Я, с котомкой за плечами и с пропуском в кармане, шагаю один, без конвоя, по дороге, ведущей на север к Варваринской часовне, стоящей как раз на берегу Глубокой губы внутреннего Соловецкого моря. Там, где дорога, идущая от сельхоза и Кремля исчезает в лесу, у лесистого пригорка, стоит новый домик с мезонином в шведском стиле. Рядом, ближе к дороге, небольшая теплица и далее сарай. Около построек — огород, площадью около двух гектаров. На дальнем углу огорода — будка и столб с метеорологическими приборами. Над полевыми воротами, ведущими в огород, большая доска с надписью: «Соловецкая сортоиспытательная станция».
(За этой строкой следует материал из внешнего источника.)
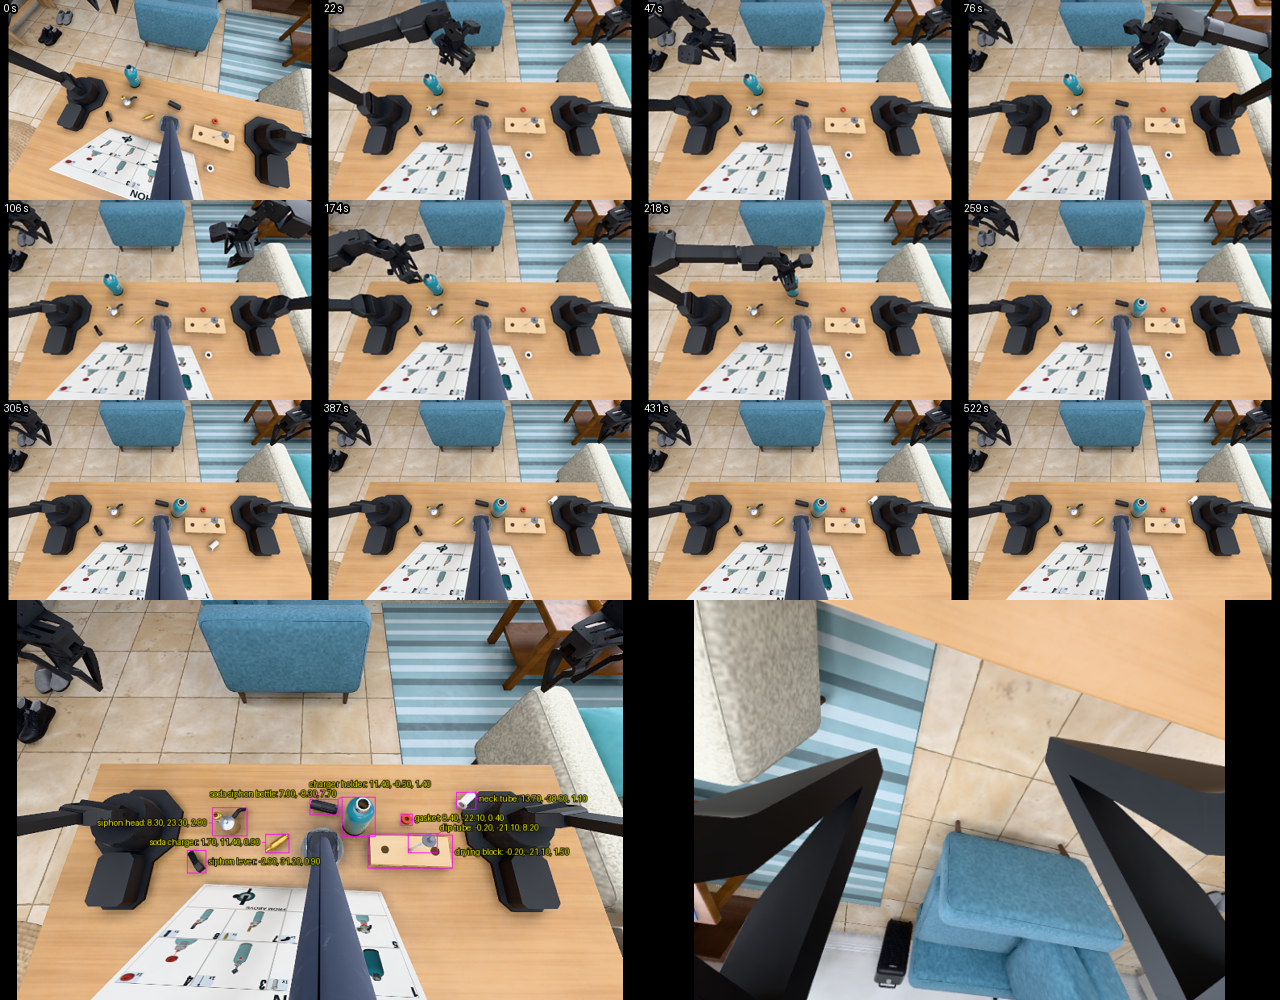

Я останавливаюсь у ворот в нерешительности. До Варваринской часовни мне нужно пройти еще шесть километров по лесу и успеть вернуться до поверки. На станции работают Петрашко и толстовец Александр Иванович Демин. Мне хочется зайти, но я опасаюсь истратить много времени и уже совсем собрался отправляться дальше, как из-за теплицы вышел молодой, прилично одетый, научный сотрудник СОК'а оккультист Чеховской, попавший на Соловки за свой оккультизм. За ним шел задумавшийся профессор Санин. Оба приветливо со мною поздоровались.
— Заходите к нам. У нас обеденный перерыв, — приглашает Санин.
— Но вы, однако, идете на работу, — заметил я.
— Пустяки. Нам придется пустить только несколько шаров — зондов.
Метеорологи начали заниматься своими приборами, я прошел в домик.
Петрашко и Демин сидели за столом в небольшой комнате.
— Ага, вот и свежий соловчанин пришел. Выгружайте-ка ваши новости, — весело говорит Петрашко, подвигая мне стул.
— Свежесть моя сомнительна, — возражаю я, — скоро два года, как я свел знакомство с подвалами ГПУ.
Ну, все же это не шесть лет прежнего режима, — сказал Петрашко. — Мы хватили, как говорится, горячего до слез. Теперь изменилось все — и узнать ничего нельзя. Вот не угодно-ли: путешествуете теперь без конвоя. А ведь до Френкеля об этом и думать было нечего.
Петрашко на минуту задумался и затем продолжал, обращаясь к Александру Ивановичу:
— Вот мы с вами рассуждали об эволюции большевиков. На лицо как будто все признаки. В прежнее время — в двадцать пятом, шестом годах, порядок лагерный был, конечно, не тот, что теперь. Все ходили на работу командами и обязательно под конвоем. Даже в уборную. А сколько бывало случаев убийств заключенных охраною. Убивали так просто, как собаку или кошку паршивую. А теперь, как видите, под конвоем водят мало. Как будто эволюция на лицо.
— Как же можно в этом сомневаться? — сказал Александр Иванович.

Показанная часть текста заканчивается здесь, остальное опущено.